Only reason Quest 2 was 299 was because they were selling the device without profits. Quest 3 will be at least 399 and very likely 499.

 

Assume they can do eye tracking at 500-600$, it is definitely something they should go for instead of 400$ without eye tracking. If they can't do eye tracking without going all the way up to 700$ then fine, they can skip eye tracking

Cain_Bloodbane
Adventurer

I think they want to seem the Quest 3 price at or below $500. If eye tracking would make it cost even $525 I doubt they would go for it, and I also do not think we should expect the Quest 3 to be subsidized. Carmack talked about how the Quest and Quest 2 on average only got about 3 apps bought for them. The most popular apps on Quest 1 and 2 seems to be free apps like Rec Room and VRChat. Many probably also buy the Quest 2 only to be used for PCVR.

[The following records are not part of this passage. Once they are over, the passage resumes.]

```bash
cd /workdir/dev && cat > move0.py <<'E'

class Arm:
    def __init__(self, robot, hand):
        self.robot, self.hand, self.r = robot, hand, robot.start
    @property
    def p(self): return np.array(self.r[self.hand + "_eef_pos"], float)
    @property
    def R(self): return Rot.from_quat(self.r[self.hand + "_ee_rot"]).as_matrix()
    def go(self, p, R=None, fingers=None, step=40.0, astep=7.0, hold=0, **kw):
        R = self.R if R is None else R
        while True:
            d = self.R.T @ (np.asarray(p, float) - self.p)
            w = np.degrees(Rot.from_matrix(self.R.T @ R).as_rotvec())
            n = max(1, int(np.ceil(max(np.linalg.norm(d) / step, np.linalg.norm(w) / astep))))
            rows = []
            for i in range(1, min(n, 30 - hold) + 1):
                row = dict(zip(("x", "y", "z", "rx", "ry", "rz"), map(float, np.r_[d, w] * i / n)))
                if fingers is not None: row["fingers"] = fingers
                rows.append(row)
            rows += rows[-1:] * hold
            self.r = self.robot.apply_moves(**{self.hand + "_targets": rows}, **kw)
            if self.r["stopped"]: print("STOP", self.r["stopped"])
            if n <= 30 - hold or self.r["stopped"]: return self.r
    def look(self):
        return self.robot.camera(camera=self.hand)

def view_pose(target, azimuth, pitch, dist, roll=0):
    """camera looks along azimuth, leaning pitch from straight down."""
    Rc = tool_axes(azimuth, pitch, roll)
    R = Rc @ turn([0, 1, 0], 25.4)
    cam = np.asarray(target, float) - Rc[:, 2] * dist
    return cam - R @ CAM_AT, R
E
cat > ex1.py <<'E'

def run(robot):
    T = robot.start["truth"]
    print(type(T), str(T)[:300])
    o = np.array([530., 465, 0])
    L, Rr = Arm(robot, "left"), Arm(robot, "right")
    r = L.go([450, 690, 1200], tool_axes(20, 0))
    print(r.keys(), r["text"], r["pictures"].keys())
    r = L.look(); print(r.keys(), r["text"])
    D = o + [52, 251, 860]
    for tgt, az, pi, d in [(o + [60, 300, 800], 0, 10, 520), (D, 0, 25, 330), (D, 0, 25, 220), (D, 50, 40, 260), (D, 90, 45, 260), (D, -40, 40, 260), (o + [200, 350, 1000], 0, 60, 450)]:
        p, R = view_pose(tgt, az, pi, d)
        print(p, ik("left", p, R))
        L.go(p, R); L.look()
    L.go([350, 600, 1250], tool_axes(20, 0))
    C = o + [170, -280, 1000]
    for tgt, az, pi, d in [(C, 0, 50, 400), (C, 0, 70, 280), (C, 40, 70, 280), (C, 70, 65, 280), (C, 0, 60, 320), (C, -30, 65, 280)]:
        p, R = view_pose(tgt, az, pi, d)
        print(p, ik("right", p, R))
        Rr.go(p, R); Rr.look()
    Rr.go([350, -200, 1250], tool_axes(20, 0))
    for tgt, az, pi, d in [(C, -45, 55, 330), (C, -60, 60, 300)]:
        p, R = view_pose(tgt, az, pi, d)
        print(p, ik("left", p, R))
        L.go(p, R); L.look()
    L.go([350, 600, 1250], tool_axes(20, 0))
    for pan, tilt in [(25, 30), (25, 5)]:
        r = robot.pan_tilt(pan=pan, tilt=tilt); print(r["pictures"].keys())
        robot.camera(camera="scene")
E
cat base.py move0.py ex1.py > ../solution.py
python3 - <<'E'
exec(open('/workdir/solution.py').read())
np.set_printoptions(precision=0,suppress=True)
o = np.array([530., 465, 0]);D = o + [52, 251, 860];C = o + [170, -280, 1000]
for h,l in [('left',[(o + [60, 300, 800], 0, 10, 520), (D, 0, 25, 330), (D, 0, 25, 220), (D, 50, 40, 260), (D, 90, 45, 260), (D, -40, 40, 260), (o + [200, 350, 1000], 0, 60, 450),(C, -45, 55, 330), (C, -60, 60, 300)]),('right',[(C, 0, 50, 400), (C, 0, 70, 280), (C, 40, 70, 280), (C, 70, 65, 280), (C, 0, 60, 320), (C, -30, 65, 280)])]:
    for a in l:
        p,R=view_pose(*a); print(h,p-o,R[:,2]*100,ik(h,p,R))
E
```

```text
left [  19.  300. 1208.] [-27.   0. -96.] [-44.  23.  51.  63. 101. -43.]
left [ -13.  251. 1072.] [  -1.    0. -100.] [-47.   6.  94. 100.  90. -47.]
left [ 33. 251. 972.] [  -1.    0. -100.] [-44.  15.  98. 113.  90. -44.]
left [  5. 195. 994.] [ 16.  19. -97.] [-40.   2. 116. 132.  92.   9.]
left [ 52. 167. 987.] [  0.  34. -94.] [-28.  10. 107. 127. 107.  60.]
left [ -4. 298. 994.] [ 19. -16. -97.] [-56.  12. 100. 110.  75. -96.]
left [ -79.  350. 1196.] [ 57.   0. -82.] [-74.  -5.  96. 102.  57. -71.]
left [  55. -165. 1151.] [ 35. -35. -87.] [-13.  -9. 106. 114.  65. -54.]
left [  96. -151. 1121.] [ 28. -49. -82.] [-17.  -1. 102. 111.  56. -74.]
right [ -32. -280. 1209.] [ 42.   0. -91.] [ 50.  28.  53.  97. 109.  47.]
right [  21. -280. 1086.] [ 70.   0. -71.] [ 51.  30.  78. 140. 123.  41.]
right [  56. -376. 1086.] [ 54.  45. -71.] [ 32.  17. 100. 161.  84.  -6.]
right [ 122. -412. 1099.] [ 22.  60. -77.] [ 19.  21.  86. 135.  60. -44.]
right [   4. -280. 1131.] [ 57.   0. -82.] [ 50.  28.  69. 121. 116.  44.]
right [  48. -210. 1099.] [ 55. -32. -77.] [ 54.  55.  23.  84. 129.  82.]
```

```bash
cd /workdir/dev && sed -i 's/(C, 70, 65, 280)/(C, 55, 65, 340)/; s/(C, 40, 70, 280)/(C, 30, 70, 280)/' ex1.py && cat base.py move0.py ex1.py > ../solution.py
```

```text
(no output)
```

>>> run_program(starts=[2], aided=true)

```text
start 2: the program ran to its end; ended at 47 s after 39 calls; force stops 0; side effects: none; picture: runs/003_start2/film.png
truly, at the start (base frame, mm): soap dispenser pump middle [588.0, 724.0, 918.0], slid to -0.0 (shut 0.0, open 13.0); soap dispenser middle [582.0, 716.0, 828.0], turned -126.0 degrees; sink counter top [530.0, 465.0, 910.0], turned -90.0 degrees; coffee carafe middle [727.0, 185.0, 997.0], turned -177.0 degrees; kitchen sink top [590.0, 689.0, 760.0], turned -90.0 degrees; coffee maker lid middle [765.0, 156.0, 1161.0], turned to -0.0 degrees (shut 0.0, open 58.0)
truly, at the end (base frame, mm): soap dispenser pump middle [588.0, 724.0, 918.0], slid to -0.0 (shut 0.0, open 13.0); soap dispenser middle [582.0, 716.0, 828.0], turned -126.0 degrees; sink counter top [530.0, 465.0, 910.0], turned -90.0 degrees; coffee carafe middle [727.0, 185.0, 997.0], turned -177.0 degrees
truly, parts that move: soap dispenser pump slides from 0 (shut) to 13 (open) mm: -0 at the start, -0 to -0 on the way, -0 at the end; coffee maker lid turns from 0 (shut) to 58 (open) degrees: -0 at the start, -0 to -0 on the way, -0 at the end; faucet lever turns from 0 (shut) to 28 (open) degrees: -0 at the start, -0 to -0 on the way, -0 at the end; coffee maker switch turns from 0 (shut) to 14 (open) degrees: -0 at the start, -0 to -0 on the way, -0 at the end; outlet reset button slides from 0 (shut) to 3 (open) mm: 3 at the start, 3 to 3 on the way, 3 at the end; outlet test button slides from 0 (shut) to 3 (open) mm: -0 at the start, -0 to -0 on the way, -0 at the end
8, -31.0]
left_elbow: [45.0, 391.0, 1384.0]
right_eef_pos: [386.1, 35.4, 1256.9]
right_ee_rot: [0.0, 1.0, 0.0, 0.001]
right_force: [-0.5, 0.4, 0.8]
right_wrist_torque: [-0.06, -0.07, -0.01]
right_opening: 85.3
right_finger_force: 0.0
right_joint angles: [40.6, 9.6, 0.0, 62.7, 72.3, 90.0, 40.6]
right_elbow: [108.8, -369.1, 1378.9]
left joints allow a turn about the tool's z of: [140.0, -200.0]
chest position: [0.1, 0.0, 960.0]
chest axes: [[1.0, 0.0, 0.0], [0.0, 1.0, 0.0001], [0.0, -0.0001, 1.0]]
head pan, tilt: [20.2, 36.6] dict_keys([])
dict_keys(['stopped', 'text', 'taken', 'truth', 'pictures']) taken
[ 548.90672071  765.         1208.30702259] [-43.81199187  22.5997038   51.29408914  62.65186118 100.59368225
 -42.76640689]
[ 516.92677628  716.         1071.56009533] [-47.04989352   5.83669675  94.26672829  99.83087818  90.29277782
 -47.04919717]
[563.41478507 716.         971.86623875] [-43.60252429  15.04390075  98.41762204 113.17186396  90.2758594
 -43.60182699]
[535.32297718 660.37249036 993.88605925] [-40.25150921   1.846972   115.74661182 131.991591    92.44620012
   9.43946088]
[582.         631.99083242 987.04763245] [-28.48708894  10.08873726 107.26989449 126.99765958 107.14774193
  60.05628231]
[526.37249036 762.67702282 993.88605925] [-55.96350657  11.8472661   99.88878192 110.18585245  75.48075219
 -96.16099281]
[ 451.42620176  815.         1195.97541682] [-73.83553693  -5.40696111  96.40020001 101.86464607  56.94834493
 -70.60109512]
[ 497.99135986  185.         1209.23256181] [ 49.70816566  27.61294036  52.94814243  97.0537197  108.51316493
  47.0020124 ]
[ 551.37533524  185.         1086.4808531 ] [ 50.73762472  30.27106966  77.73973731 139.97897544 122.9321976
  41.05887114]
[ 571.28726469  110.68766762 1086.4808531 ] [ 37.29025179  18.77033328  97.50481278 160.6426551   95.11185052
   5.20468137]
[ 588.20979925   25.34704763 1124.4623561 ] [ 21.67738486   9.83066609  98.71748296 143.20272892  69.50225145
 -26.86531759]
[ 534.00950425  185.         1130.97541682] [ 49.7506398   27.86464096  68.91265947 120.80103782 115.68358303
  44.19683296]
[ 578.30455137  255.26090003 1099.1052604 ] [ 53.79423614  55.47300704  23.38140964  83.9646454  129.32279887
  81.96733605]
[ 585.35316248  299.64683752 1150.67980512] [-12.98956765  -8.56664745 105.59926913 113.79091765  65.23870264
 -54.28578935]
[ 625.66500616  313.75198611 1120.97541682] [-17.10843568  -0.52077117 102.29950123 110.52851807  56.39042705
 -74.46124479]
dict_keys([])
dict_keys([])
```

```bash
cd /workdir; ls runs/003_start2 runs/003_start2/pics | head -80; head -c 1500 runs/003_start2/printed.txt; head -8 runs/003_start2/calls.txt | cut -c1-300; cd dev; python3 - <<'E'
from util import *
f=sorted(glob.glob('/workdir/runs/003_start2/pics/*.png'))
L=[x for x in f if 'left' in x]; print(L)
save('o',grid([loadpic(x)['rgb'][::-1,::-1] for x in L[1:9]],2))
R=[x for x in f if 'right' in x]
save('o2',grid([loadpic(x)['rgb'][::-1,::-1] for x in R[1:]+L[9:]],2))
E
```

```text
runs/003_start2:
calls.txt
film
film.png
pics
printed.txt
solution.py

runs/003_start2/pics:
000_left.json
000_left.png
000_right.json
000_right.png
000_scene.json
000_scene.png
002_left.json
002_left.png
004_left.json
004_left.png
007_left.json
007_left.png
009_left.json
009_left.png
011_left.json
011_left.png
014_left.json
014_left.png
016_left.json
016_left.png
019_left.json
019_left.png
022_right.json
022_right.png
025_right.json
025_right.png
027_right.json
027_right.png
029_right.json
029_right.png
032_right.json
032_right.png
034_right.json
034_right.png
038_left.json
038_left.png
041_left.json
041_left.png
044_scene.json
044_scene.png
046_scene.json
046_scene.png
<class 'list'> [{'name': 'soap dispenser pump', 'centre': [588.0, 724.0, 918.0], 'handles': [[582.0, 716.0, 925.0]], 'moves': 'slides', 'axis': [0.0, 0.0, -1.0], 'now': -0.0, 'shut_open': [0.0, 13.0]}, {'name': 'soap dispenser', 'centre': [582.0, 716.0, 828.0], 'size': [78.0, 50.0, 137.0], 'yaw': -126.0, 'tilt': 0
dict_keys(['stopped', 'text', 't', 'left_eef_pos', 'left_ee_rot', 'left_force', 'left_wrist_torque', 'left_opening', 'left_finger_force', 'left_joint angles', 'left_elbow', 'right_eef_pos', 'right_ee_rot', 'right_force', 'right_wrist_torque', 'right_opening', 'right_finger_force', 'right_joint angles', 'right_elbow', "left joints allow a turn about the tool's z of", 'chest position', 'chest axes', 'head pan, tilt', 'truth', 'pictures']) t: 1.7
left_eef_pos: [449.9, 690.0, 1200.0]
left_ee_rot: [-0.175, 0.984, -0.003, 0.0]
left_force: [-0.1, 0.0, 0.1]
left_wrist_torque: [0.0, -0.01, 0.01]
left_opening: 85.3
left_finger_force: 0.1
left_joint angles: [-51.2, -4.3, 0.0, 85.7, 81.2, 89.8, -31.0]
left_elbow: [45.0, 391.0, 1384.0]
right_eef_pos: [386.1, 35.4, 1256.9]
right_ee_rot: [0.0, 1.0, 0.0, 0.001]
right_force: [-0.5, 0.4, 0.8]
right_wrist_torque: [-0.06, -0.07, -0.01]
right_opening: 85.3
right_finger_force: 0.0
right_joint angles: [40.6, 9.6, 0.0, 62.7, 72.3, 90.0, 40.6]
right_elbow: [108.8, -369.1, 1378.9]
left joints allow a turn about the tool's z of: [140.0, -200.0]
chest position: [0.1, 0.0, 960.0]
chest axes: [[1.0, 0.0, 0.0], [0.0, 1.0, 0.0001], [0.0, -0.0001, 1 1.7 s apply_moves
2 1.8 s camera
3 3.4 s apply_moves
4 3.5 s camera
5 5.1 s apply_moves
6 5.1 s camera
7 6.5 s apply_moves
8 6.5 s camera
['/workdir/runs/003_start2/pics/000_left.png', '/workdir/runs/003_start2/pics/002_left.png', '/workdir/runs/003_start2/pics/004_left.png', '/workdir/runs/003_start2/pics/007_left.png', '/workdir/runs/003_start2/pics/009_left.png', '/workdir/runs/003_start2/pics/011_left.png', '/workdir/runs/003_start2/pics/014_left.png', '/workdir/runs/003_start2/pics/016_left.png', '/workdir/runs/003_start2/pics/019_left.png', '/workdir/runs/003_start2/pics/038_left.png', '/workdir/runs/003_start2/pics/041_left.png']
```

With that being the case, it ruins the whole idea behind subsidizing the headsets, which is part of why the prices got raised 100 USD for the Quest 2 devices. So I think with the Quest 3 we will also see a 400 and a 500 USD version, but Mark said we should expect its price to be 300-500. So I guess they might still aim for a 300 USD Quest 3.

As I already mentioned in several posts, I doubt they will be able to include eye tracking and keep its price below 500 USD. Especially without subsidizing it. But they are trying to find a way to include eye-tracking, because the benefits of foveated rendering can be pretty big, and I think especially if they can end up being able to apply dynamic foveated rendering to everything because of it being a standard in the Quest 3. If it remains a "high end only" thing, I do not think it will get nearly the same focus to add dynamic foveated rendering to everything, because they might as well instead focus their time on optimizing for everything without foveated rendering. That might be the case either way as some will decide not to enable it, and it should maybe not be something Meta should expect users to enable by default.

Navhkrin
Honored Guest

Snapdragon made the announcement for AR2 recently, which is a new version of their AR chipset designed for ultra-compact AR glasses. And guess what? Even that little 1 watt power processor is now coming with eye tracking sub-processor included! This all but guarantees they will feature dedicated eye tracking circuit in XR2 Gen2.

All that remains now is for facebook to include appropriately placed camera's for eyes and they will have eye tracking without having to worry about putting another chip into the headset.

Even if Facebook doesn't put eye tracking in Q3, another company such as Pico will very likely do which would put them at really bad position. It would be huge mistake not to include eye tracking given the processor already supports it

Qualcomm Launches Snapdragon AR2 Designed to Revolutionize AR Glasses | Qualcomm

Cain_Bloodbane
Adventurer

But isn't there some uncertainty about whether the AR2 will have anything to do with the XR2 Gen2? I hope it will, but it seems to be an assumption that anything from the AR2 might be included in the XR2 Gen 2 chipset. As I understand it, they already completed XR2 Gen2 and the AR2 probably used tech from XR2 gen 1 and 2 to be possible. The concept of the AR2 seems strange to me, because the whole idea of XR is that its supposed to encompass AR, VR and MR. So doing an AR specific chipset seems like a step back? But I guess it might make sense to go that way because an AR headset might have different priorities, like probably having a even smaller form factor than the XR2.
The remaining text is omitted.